Starke Sebastian, Zwanenburg Alexander, Leger Karoline, Zöphel Klaus, Kotzerke Jörg, Krause Mechthild, Baumann Michael, Troost Esther G C, Löck Steffen
Helmholtz-Zentrum Dresden-Rossendorf, Department of Information Services and Computing, 01328 Dresden, Germany.
OncoRay-National Center for Radiation Research in Oncology, Faculty of Medicine and University Hospital Carl Gustav Carus, Technische Universität Dresden, Helmholtz-Zentrum Dresden-Rossendorf, 01309 Dresden, Germany.
Cancers (Basel). 2023 Jan 21;15(3):673. doi: 10.3390/cancers15030673.
Radiomics analysis provides a promising avenue towards the enabling of personalized radiotherapy. Most frequently, prognostic radiomics models are based on features extracted from medical images that are acquired before treatment. Here, we investigate whether combining data from multiple timepoints during treatment and from multiple imaging modalities can improve the predictive ability of radiomics models. We extracted radiomics features from computed tomography (CT) images acquired before treatment as well as two and three weeks after the start of radiochemotherapy for 55 patients with locally advanced head and neck squamous cell carcinoma (HNSCC). Additionally, we obtained features from FDG-PET images taken before treatment and three weeks after the start of therapy. Cox proportional hazards models were then built based on features of the different image modalities, treatment timepoints, and combinations thereof using two different feature selection methods in a five-fold cross-validation approach. Based on the cross-validation results, feature signatures were derived and their performance was independently validated. Discrimination regarding loco-regional control was assessed by the concordance index (C-index) and log-rank tests were performed to assess risk stratification. The best prognostic performance was obtained for timepoints during treatment for all modalities. Overall, CT was the best discriminating modality with an independent validation C-index of 0.78 for week two and weeks two and three combined. However, none of these models achieved statistically significant patient stratification. Models based on FDG-PET features from week three provided both satisfactory discrimination (C-index = 0.61 and 0.64) and statistically significant stratification (p=0.044 and p<0.001), but produced highly imbalanced risk groups. After independent validation on larger datasets, the value of (multimodal) radiomics models combining several imaging timepoints should be prospectively assessed for personalized treatment strategies.

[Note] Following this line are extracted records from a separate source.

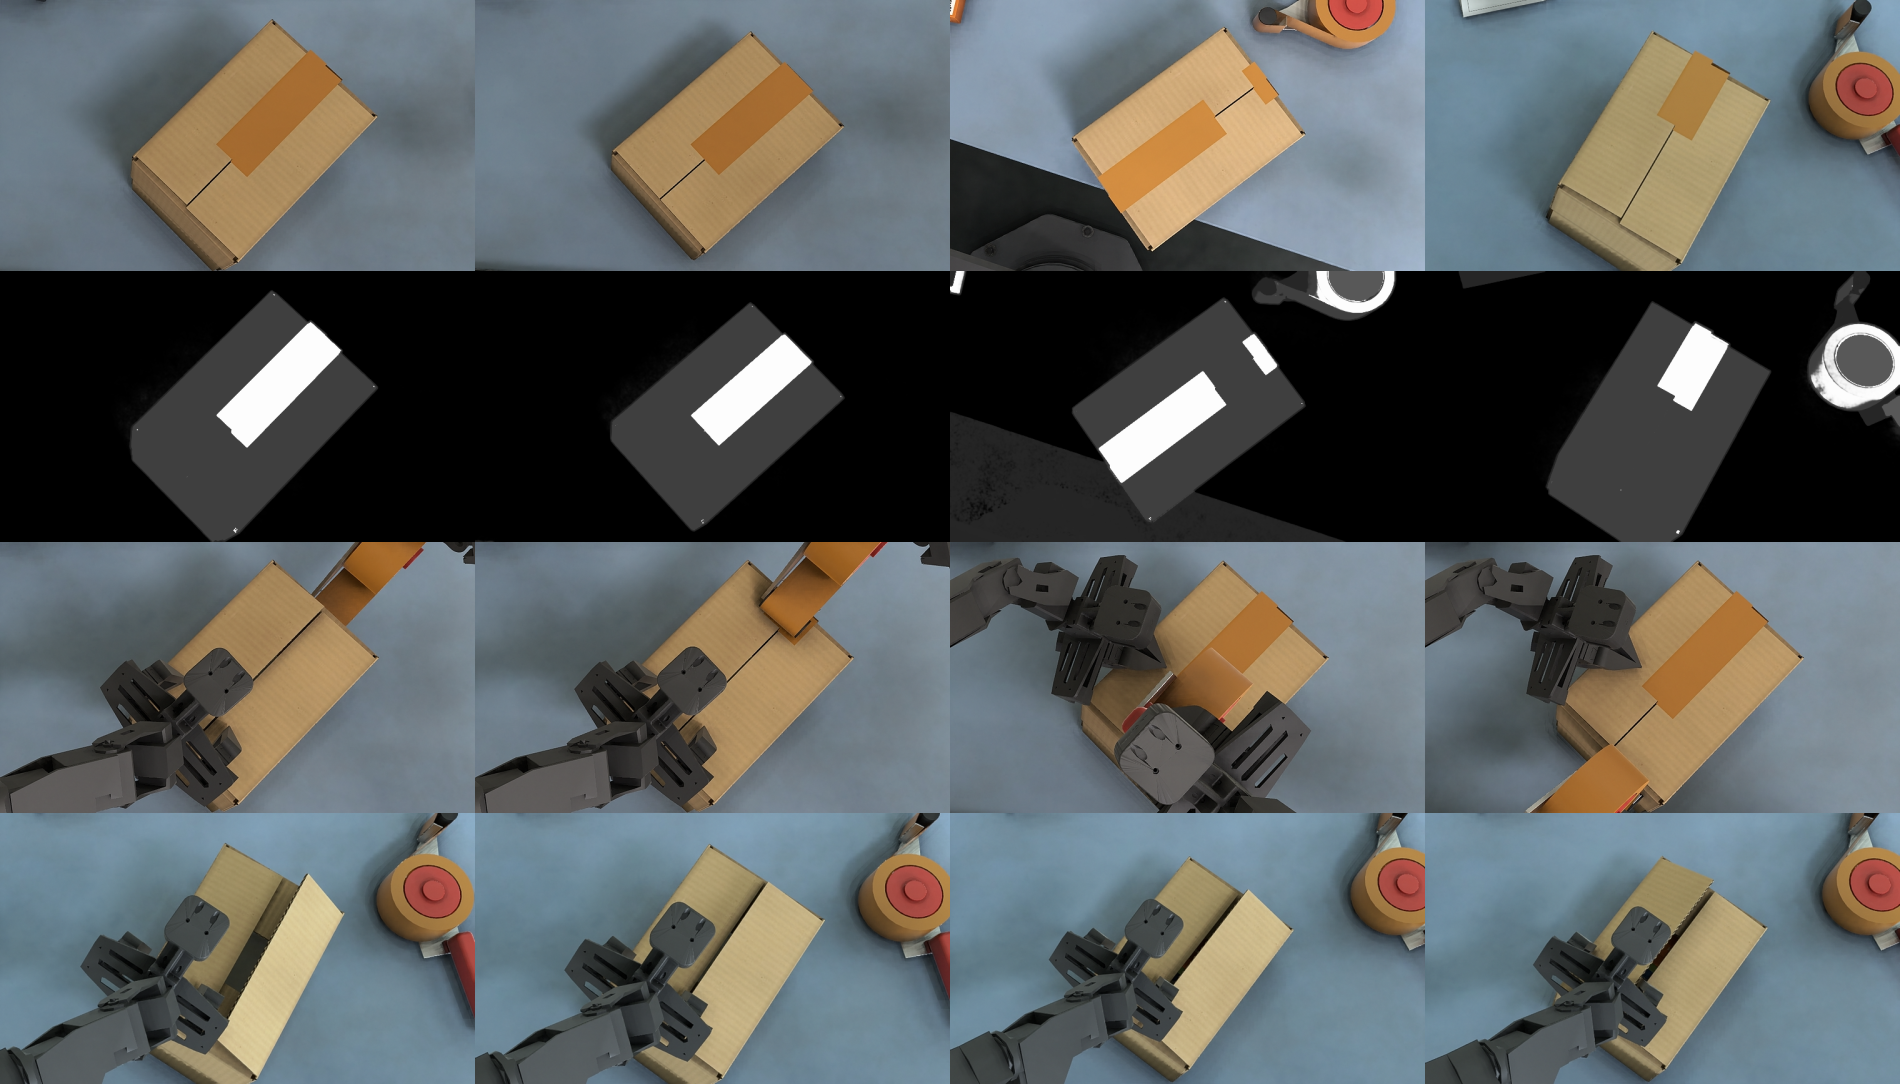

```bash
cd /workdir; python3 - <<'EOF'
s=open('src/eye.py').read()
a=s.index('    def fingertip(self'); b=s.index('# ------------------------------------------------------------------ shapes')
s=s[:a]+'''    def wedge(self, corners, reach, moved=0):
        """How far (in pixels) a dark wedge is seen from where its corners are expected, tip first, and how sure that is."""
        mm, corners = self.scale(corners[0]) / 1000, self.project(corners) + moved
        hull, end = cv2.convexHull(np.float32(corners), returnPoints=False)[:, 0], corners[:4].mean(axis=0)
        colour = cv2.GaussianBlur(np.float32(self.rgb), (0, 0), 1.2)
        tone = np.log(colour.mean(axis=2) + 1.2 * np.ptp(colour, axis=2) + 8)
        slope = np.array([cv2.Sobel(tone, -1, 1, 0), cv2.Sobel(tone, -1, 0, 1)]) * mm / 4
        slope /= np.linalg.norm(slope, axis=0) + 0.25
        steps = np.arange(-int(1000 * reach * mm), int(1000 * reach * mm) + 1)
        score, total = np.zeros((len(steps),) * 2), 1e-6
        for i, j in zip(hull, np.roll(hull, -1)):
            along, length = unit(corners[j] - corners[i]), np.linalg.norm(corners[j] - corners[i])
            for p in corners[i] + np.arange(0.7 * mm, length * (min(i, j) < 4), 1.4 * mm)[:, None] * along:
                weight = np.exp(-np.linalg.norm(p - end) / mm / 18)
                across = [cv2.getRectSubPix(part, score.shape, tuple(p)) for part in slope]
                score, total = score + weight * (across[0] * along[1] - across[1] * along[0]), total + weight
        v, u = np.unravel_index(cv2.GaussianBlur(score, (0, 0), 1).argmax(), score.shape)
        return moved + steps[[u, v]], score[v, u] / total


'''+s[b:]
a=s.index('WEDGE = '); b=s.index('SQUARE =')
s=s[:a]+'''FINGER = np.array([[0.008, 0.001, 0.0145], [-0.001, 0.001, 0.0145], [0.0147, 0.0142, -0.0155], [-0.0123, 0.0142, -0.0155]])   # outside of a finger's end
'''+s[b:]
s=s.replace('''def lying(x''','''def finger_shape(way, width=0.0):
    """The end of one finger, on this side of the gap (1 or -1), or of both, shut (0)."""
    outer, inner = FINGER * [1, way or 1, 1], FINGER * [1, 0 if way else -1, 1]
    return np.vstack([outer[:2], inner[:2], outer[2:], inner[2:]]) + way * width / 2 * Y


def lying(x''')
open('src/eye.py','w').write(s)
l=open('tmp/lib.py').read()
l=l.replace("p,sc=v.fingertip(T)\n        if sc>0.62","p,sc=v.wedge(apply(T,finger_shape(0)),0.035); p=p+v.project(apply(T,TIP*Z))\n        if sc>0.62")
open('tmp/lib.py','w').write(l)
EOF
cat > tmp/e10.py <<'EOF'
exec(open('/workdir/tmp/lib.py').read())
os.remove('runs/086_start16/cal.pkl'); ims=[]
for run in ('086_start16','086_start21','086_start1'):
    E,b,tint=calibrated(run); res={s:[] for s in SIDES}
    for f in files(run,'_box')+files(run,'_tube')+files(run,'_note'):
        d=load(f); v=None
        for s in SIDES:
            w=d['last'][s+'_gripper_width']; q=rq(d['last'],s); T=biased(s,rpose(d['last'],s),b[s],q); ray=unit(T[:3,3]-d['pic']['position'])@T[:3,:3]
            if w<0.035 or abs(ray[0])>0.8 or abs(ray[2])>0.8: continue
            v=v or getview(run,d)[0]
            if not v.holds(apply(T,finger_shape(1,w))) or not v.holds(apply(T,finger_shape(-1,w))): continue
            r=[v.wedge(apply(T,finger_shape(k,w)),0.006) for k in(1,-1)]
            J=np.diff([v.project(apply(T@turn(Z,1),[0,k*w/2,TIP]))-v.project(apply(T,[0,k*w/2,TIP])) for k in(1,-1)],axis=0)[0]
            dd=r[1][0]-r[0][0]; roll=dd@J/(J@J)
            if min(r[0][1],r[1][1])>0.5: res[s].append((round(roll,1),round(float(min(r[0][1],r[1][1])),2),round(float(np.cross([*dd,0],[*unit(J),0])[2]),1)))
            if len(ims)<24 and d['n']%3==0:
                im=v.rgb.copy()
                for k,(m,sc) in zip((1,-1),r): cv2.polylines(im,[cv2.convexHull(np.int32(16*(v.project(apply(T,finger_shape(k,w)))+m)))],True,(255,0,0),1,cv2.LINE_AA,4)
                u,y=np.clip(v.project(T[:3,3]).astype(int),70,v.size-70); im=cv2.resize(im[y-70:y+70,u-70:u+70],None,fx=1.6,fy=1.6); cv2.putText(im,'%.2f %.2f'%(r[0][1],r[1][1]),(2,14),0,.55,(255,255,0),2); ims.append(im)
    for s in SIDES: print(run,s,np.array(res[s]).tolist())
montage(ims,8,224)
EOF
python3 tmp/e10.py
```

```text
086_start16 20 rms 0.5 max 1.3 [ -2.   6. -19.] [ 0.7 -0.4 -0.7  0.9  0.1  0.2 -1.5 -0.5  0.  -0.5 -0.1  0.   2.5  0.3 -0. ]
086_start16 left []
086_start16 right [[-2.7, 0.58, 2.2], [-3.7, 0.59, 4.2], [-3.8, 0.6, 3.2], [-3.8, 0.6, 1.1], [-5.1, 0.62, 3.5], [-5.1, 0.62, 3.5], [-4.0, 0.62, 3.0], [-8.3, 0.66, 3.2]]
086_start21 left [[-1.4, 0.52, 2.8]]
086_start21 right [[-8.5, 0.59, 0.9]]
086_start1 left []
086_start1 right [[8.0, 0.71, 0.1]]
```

放射组学分析为实现个性化放疗提供了一条很有前景的途径。最常见的情况是,预后放射组学模型基于从治疗前获取的医学图像中提取的特征。在此,我们研究在治疗期间多个时间点以及多种成像模态的数据相结合是否能提高放射组学模型的预测能力。我们从55例局部晚期头颈部鳞状细胞癌(HNSCC)患者治疗前以及放化疗开始后两周和三周获取的计算机断层扫描(CT)图像中提取了放射组学特征。此外,我们还从治疗前和治疗开始后三周获取的FDG - PET图像中提取了特征。然后,使用两种不同的特征选择方法,通过五折交叉验证方法,基于不同图像模态、治疗时间点及其组合的特征构建Cox比例风险模型。根据交叉验证结果,得出特征签名并对其性能进行独立验证。通过一致性指数(C指数)评估局部区域控制的辨别能力,并进行对数秩检验以评估风险分层。所有模态在治疗期间的时间点获得了最佳的预后性能。总体而言,CT是最佳辨别模态,在独立验证中,第二周以及第二周和第三周组合的C指数为0.78。然而,这些模型均未实现具有统计学意义的患者分层。基于第三周FDG - PET特征的模型既提供了令人满意的辨别能力(C指数分别为0.61和0.64),又实现了具有统计学意义的分层(p = 0.044和p < 0.001),但产生了高度不平衡的风险组。在更大数据集上进行独立验证后,应前瞻性评估结合多个成像时间点的(多模态)放射组学模型在个性化治疗策略中的价值。